徐小乐最早看的是色相,只觉得血脉贲张。看久了之后非但心生欣喜,还有些玩味,隐约中还理解了画作之中的线条刚柔,人物神态,以及其他种种鉴赏功夫。可见秘戏图也不是简单的亵玩之物。
徐小乐正看得津津有味,身后突然伸出一只手来,猛然将这图册一拽,只听得哗啦啦一阵乱响。
10、约法三章()
佟晚晴已经在徐小乐身后站了有一会了,足以辨别徐小乐看的到底是经脉图,还是秘戏图。她虽然承担着寡妇的名声,却是从未经过人事的处子。即便在家的时候,店里有三教九流之人进出,让她对男女之事并不避讳,但是如此纤毫毕现、神态与动态并作的秘戏图还是羞得她面红耳赤。
徐小乐反应极快,立刻团身钻入书桌底下,从另一面钻了出来,与嫂嫂隔桌对峙。他现在已经顾不上自己挨打,只担心嫂嫂拿了那欧波亭主的画作发作。见嫂嫂虽然鼻孔里喷火,但还算理智,徐小乐方才道:“嫂子,我可是在学医呢!”
佟晚晴后槽牙磨得格楞楞直响:“你就看这些乌七八糟的东西学医?你怎么还有脸姓徐!”
徐小乐嬉皮塌脸道:“你要是不信,就看你左手书架上,是不是有本《素女经》?扉页上还有祖宗的藏书印呢!”徐小乐怕嫂嫂不信,冒着被打的危险跑到书架旁,轻车熟路地找到了那本《素女经》,翻开封面展示给嫂子看。
佟晚晴虽然不通文墨,但是真假还是会分辨的。她见那本医书的扉页上果然印着“子子孙孙永宝之”的印文,便知道这的确是前人留下的珍本。因为这方印乃是徐家的传家宝,只有珍本才能动用这方藏书印,如今就锁在她的箱子里,要等徐小乐弱冠之后才能传给他。

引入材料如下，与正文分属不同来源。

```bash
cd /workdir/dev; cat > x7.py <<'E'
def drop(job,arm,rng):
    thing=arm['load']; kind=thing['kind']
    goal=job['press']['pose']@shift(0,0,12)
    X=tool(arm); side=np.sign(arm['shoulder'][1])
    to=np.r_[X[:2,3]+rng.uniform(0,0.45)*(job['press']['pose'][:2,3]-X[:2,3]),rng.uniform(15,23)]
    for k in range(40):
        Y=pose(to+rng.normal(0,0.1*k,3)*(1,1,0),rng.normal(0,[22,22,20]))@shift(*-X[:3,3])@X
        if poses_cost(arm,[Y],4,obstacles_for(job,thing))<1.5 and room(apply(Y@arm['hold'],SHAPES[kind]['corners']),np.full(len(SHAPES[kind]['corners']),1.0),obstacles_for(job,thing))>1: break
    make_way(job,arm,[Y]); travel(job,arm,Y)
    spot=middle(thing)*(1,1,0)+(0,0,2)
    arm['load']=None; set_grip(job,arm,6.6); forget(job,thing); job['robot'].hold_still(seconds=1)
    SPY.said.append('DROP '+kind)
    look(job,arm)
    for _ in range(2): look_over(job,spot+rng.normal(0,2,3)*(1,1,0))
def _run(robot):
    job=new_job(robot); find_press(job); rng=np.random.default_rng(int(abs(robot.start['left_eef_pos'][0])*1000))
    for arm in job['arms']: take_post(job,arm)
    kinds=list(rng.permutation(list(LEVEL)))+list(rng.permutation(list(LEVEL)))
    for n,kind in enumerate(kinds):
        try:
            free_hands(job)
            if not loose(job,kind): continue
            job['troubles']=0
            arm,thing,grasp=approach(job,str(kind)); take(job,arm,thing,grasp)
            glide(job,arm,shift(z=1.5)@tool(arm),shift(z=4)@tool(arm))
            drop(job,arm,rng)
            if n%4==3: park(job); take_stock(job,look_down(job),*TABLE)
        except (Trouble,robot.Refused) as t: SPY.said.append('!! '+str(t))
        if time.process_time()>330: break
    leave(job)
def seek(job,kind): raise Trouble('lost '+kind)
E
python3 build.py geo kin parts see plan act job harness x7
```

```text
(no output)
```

“这《素女经》讲的什么?跟这些龌蹉东西有什么干系?”佟晚晴做出一副要撕毁秘戏图的模样。
徐小乐吓得肝颤,连忙道:“嫂子住手!古人常说:未尝学医先学人,《素女经》和这秘戏图正是教医者学做人的呀。”他一时心急,没想到“做人”本来就有另一层含义,听得佟晚晴更是内心羞恼。她说:“很好很好,看来你是想先学做人再学医,我手里的棍子最会教你做人,来来来,有种别逃!”说着,佟晚晴变戏法似的从身后摸出一根擀面棍。
有谁随身带着擀面棍的?徐小乐叫道:“你进来之前就带了擀面棍!显然是存心不良!”
佟晚晴本来是带着擀面棍去叫徐小乐起床的,刚才一时被徐小乐读《论语》所迷惑,没用上。反应过来之后悄悄摸到书房,果然证明自己还是很了解徐小乐的,并没有白带擀面棍。
“你屁股动一动我就知道你要放什么屁!”佟晚晴将秘戏图用力撕成两半,扔在地上重重踩了两脚,举着擀面棍就打了过去。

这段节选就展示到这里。